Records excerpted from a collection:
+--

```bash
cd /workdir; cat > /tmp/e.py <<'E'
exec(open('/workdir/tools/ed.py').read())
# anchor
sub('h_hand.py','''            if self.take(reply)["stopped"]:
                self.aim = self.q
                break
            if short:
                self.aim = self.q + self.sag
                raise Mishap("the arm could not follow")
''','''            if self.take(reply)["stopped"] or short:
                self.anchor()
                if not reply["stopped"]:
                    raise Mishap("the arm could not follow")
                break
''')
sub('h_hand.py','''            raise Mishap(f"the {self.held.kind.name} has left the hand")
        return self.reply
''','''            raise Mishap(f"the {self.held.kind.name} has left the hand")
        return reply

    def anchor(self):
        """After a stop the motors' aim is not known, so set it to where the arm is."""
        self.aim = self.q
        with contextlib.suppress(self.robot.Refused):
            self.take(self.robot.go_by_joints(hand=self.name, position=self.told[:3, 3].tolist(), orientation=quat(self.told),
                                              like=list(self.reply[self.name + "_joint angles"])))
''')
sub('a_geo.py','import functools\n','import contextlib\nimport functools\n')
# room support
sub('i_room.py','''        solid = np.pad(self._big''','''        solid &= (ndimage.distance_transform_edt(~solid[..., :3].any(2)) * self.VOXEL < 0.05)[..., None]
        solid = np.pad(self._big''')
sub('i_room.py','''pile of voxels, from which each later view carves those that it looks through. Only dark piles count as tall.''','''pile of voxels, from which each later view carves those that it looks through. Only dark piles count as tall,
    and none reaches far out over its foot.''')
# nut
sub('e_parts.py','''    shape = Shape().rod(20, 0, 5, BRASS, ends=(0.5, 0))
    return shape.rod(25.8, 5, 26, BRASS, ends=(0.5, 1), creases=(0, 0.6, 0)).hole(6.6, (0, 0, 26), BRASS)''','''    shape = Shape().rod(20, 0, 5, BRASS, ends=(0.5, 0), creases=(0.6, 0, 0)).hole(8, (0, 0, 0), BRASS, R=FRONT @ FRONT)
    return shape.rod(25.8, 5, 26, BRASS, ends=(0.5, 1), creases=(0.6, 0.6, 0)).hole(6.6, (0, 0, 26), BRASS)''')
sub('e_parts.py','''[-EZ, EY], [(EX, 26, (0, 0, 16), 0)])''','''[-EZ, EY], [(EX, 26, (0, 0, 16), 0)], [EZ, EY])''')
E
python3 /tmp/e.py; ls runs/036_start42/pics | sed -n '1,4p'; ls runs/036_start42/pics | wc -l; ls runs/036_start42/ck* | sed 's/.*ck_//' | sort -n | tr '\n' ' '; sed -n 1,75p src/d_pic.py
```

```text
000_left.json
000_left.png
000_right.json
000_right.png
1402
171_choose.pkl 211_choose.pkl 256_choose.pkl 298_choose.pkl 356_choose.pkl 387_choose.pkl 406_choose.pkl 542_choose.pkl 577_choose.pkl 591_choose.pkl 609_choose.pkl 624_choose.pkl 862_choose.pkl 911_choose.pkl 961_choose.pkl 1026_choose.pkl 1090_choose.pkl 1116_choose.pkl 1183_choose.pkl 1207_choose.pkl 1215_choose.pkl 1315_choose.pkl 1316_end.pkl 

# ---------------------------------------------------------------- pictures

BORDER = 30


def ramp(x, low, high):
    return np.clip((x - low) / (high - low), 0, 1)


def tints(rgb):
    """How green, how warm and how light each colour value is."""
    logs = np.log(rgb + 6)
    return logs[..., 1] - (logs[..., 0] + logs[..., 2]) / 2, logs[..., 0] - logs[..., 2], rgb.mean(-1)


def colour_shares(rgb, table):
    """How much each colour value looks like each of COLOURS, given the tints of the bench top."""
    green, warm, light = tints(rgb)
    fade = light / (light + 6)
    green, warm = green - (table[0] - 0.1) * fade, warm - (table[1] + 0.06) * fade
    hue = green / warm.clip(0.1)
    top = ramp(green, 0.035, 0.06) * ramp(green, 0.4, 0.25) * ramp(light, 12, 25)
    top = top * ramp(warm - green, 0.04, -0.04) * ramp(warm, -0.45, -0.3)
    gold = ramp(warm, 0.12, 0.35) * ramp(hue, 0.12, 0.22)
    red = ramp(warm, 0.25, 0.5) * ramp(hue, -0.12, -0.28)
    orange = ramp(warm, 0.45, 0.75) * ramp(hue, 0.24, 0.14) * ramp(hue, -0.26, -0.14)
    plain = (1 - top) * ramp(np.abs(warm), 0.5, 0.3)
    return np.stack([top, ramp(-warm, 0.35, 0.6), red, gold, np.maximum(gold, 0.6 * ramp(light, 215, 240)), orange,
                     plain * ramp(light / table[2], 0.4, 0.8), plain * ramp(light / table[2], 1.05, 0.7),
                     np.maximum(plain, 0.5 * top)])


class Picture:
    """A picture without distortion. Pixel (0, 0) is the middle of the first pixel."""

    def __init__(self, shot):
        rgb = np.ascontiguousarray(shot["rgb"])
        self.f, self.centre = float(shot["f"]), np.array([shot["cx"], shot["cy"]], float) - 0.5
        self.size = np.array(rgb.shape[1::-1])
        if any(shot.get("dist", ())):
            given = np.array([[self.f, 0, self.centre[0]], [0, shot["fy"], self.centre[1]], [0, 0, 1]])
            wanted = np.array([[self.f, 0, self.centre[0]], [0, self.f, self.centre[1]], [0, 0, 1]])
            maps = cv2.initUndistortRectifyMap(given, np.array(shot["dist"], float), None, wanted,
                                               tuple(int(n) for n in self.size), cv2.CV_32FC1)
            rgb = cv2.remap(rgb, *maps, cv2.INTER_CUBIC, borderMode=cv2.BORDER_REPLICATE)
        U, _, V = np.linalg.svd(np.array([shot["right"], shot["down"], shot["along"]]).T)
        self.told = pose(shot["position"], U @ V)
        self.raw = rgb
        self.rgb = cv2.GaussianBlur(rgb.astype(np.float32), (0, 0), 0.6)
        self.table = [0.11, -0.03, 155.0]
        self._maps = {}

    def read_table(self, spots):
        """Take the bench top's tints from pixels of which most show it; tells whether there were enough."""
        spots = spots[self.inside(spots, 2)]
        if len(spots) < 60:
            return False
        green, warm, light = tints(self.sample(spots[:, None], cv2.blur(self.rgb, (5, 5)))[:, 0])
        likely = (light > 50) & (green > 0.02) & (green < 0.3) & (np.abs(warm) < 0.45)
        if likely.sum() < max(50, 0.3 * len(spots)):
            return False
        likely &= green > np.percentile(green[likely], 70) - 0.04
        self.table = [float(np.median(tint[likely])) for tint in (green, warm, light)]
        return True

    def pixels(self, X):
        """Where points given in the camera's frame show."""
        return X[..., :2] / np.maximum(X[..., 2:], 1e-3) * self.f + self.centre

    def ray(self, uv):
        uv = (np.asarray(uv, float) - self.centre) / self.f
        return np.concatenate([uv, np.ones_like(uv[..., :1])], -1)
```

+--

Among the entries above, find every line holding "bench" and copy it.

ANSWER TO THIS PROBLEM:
    """How much each colour value looks like each of COLOURS, given the tints of the bench top."""
        """Take the bench top's tints from pixels of which most show it; tells whether there were enough."""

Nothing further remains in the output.